'Jihadi Jack' stripped of British citizenship by Home Office

Jack Letts left his family home in Oxford in 2014 to allegedly fight with Islamic State in Syria.

The Home Office decision, first reported by the Mail On Sunday, has been verified by Sky sources.

Letts, a Muslim convert from Oxford, was caught by Kurdish authorities who have held him prisoner in the country.

The decision to strip British citizenship from Letts, who is a dual UK-Canada national through his Canadian father, follows the revocation of IS bride Shamima Begum's British citizenship in February.

In an interview in June with Sky News, Letts confessed to fighting against the Syrian regime but said he regretted being with the "wrong people".

The Home Office does not comment on individual cases, but a spokesperson said: "Decisions on depriving a dual national of citizenship are based on substantial advice from officials, lawyers and the intelligence agencies and all available information.

"This power is one way we can counter the terrorist threat posed by some of the most dangerous individuals and keep our country safe."

Letts told Sky News that he would "love to go home" but admitted it was far-fetched - adding that he had "no intention of blowing [British people] up".

He went to Syria in 2014 after telling his parents he was going to Jordan to study Arabic but after a few months revealed his true location.
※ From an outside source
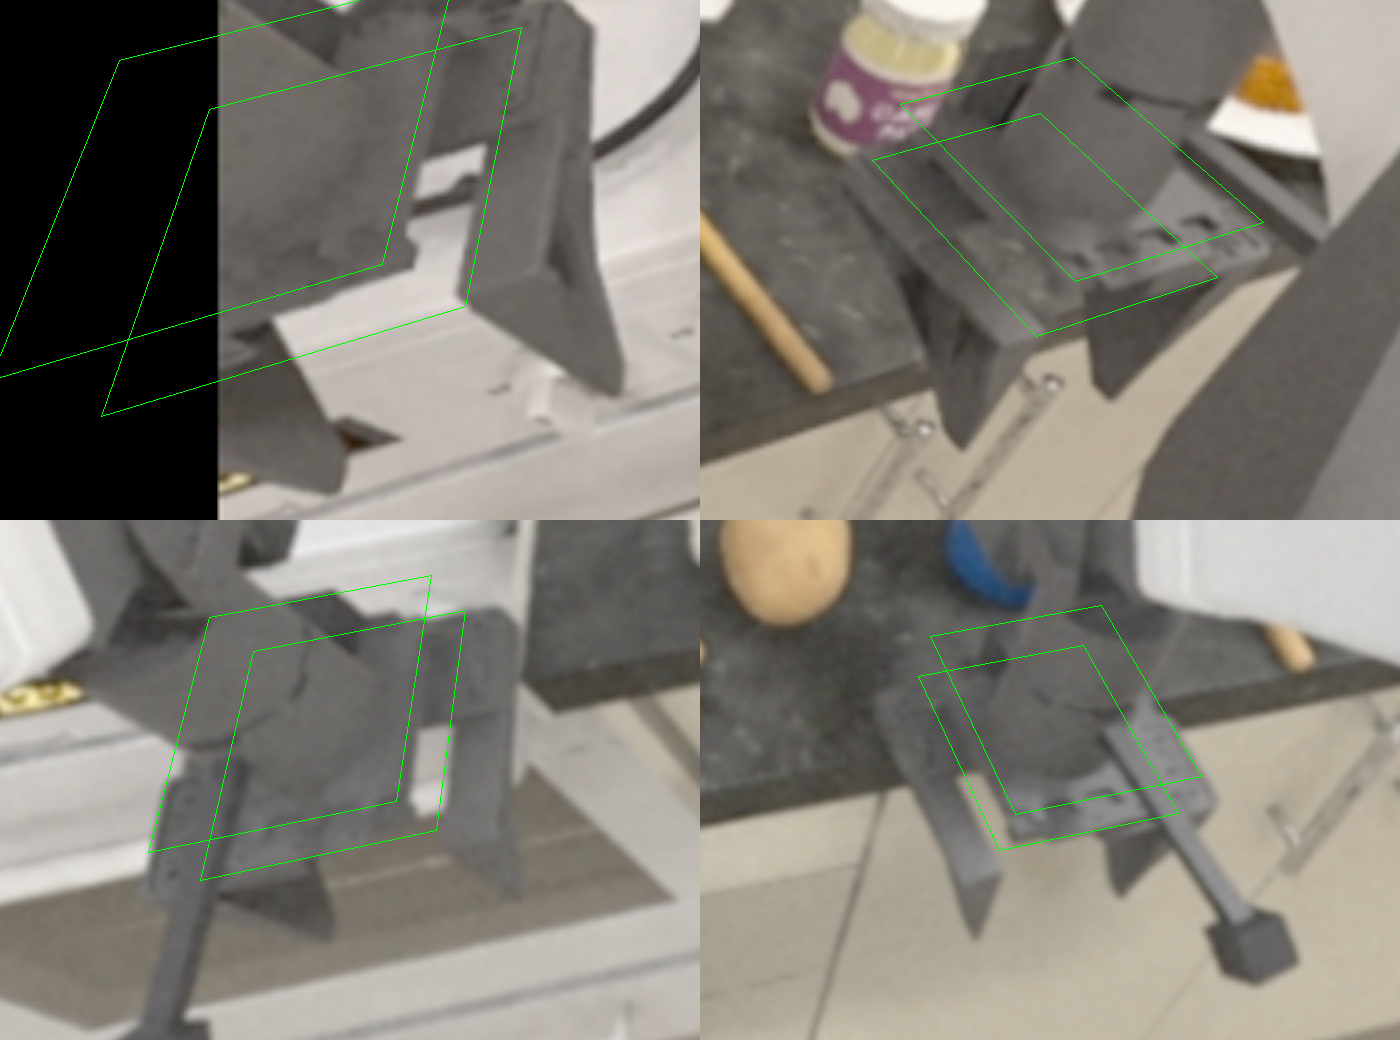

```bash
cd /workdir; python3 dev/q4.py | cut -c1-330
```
Police became involved after a series of posts on his social media accounts.

One was a photograph of Letts, giving what appeared to be the IS one-fingered salute, on a hilltop in Raqqa, the terror group's former stronghold in Syria.

Another was a Facebook comment below a photograph of a former classmate in British Army uniform, which read: "I would love to perform a martyrdom operation in this scene."

In June, Letts' parents - who are also from Oxford - were found guilty of funding terrorism after they sent him cash.

Following his parents' conviction, he told Sky News: "I hope to see them one day... I really want to see them, more than I have in my whole life."

"They only sent me $300 - I bought glasses and maybe falafel... I didn't buy any nuclear weapons," he added.

Ignoring repeated warnings their son may have joined IS in Syria, and despite being told by police three times not to send money, they tried to wire him more than £1,700.

They were convicted of one terror count, for sending him £223, but were spared jail with suspended sentences.

The pair were found not guilty of a second terror charge of sending him a further £1,000, and the jury was undecided on a third charge.

They told the court they had wanted to help get their son out of danger in the war-ravaged country.

The Old Bailey was shown months of messages between Letts and his parents, with the couple trying to persuade their son to come home.

Struggling with obsessive compulsive disorder and Tourette's when he was at school, Letts converted to Islam at the age of 16.

He used to attend the Bengali mosque in Cowley Road, Oxford, before he came into contact with men with a more radical ideology.

Letts' best friend from school, Mazen Mustafa, told Sky News: "I think Jack was impressionable, he was very young, and I think he was very easily targeted by someone."